SiriusXM Canada has reached a settlement with the Competition Bureau over so-called “drip pricing” that will see the satellite radio provider pay a $3.3 million penalty.
A bureau investigation found that outside the province of Quebec, SiriusXM advertised its satellite radio and streaming subscription plans at prices that were not attainable to consumers due to an additional mandatory “Music Royalty and Administrative Fee” which increased the monthly cost of a plan by 10 to 20%. The bureau says the offer was promoted across the company’s website, as well as in promotional emails and direct mail.
As part of the agreement registered with the Competition Tribunal, SiriusXM will cover the cost of the bureau’s investigation (an additional $30,000), in addition to the penalty. The company has also agreed not to engage in drip pricing, nor promote subscription plans at prices that are unattainable and has committed to enhancing its compliance program and implement new procedures compliant with the law.

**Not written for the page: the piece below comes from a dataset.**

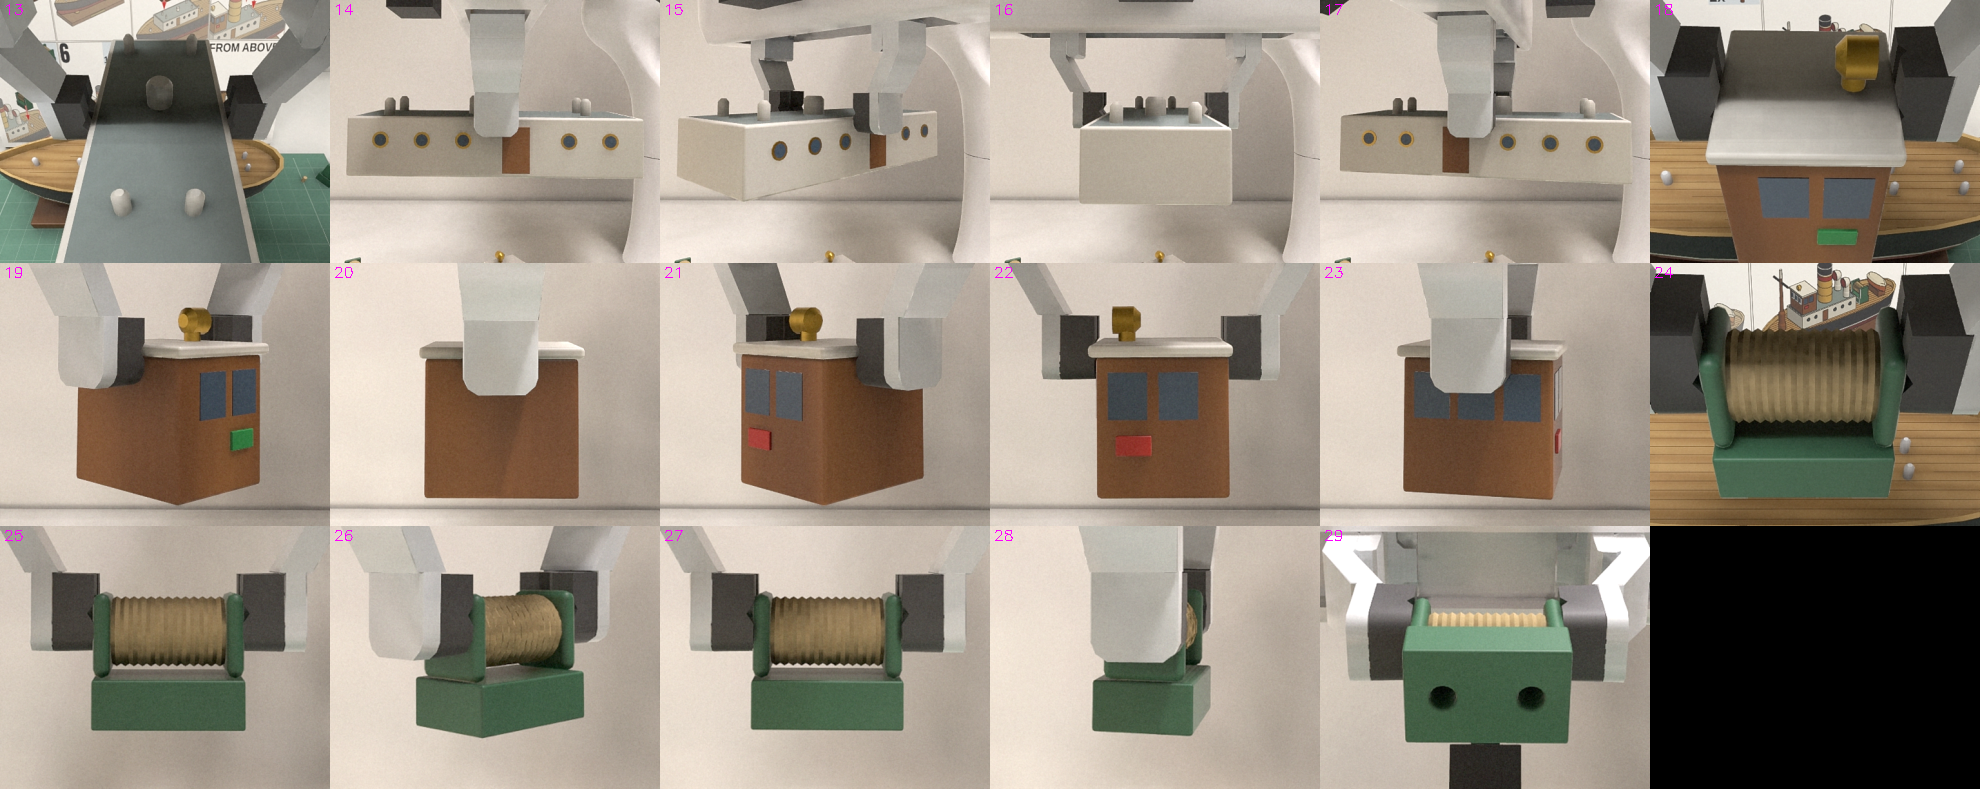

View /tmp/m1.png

“Canadians should be able to trust that the price they see is the one they pay,” said Commissioner of Competition Matthew Boswell, in a Competition Bureau release. “Consumers are entitled to clear and precise information, and should never be surprised by hidden or additional fees. Businesses should review their marketing claims and make sure their prices are always displayed upfront.”
Drip pricing has been formally recognized as a harmful business practice since 2022 following an amendment to the Competition Act. The bureau has taken previous action under the Deceptive Marketing Practices provision of the Act to take action in the car rental, online sporting and entertainment ticketing industries.